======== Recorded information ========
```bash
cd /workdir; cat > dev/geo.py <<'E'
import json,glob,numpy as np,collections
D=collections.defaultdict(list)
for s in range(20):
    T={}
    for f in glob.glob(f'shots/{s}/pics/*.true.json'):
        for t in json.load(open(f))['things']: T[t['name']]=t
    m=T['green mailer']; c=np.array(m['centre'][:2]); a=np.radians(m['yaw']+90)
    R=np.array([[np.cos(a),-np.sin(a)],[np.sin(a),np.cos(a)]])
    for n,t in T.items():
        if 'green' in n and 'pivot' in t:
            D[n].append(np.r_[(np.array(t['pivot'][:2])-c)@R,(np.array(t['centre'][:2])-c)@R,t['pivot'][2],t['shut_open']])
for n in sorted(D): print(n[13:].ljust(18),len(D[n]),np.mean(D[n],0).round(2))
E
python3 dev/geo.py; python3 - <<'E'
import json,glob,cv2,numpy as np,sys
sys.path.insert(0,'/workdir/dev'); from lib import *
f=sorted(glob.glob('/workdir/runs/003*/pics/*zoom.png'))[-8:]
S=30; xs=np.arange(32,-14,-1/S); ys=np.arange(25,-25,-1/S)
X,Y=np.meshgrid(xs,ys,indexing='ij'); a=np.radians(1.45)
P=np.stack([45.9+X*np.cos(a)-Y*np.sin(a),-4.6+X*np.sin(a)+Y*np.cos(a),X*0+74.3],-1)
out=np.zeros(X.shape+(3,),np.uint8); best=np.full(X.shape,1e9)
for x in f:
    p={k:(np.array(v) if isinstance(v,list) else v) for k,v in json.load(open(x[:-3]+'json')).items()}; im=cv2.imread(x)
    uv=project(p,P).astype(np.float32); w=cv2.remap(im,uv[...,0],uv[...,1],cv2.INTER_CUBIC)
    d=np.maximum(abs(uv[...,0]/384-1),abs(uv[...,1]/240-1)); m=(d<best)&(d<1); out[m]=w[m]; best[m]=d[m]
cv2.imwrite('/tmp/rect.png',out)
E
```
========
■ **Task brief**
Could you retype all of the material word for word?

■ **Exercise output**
```bash
cd /workdir; cat > dev/geo.py <<'E'
import json,glob,numpy as np,collections
D=collections.defaultdict(list)
for s in range(20):
    T={}
    for f in glob.glob(f'shots/{s}/pics/*.true.json'):
        for t in json.load(open(f))['things']: T[t['name']]=t
    m=T['green mailer']; c=np.array(m['centre'][:2]); a=np.radians(m['yaw']+90)
    R=np.array([[np.cos(a),-np.sin(a)],[np.sin(a),np.cos(a)]])
    for n,t in T.items():
        if 'green' in n and 'pivot' in t:
            D[n].append(np.r_[(np.array(t['pivot'][:2])-c)@R,(np.array(t['centre'][:2])-c)@R,t['pivot'][2],t['shut_open']])
for n in sorted(D): print(n[13:].ljust(18),len(D[n]),np.mean(D[n],0).round(2))
E
python3 dev/geo.py; python3 - <<'E'
import json,glob,cv2,numpy as np,sys
sys.path.insert(0,'/workdir/dev'); from lib import *
f=sorted(glob.glob('/workdir/runs/003*/pics/*zoom.png'))[-8:]
S=30; xs=np.arange(32,-14,-1/S); ys=np.arange(25,-25,-1/S)
X,Y=np.meshgrid(xs,ys,indexing='ij'); a=np.radians(1.45)
P=np.stack([45.9+X*np.cos(a)-Y*np.sin(a),-4.6+X*np.sin(a)+Y*np.cos(a),X*0+74.3],-1)
out=np.zeros(X.shape+(3,),np.uint8); best=np.full(X.shape,1e9)
for x in f:
    p={k:(np.array(v) if isinstance(v,list) else v) for k,v in json.load(open(x[:-3]+'json')).items()}; im=cv2.imread(x)
    uv=project(p,P).astype(np.float32); w=cv2.remap(im,uv[...,0],uv[...,1],cv2.INTER_CUBIC)
    d=np.maximum(abs(uv[...,0]/384-1),abs(uv[...,1]/240-1)); m=(d<best)&(d<1); out[m]=w[m]; best[m]=d[m]
cv2.imwrite('/tmp/rect.png',out)
E
```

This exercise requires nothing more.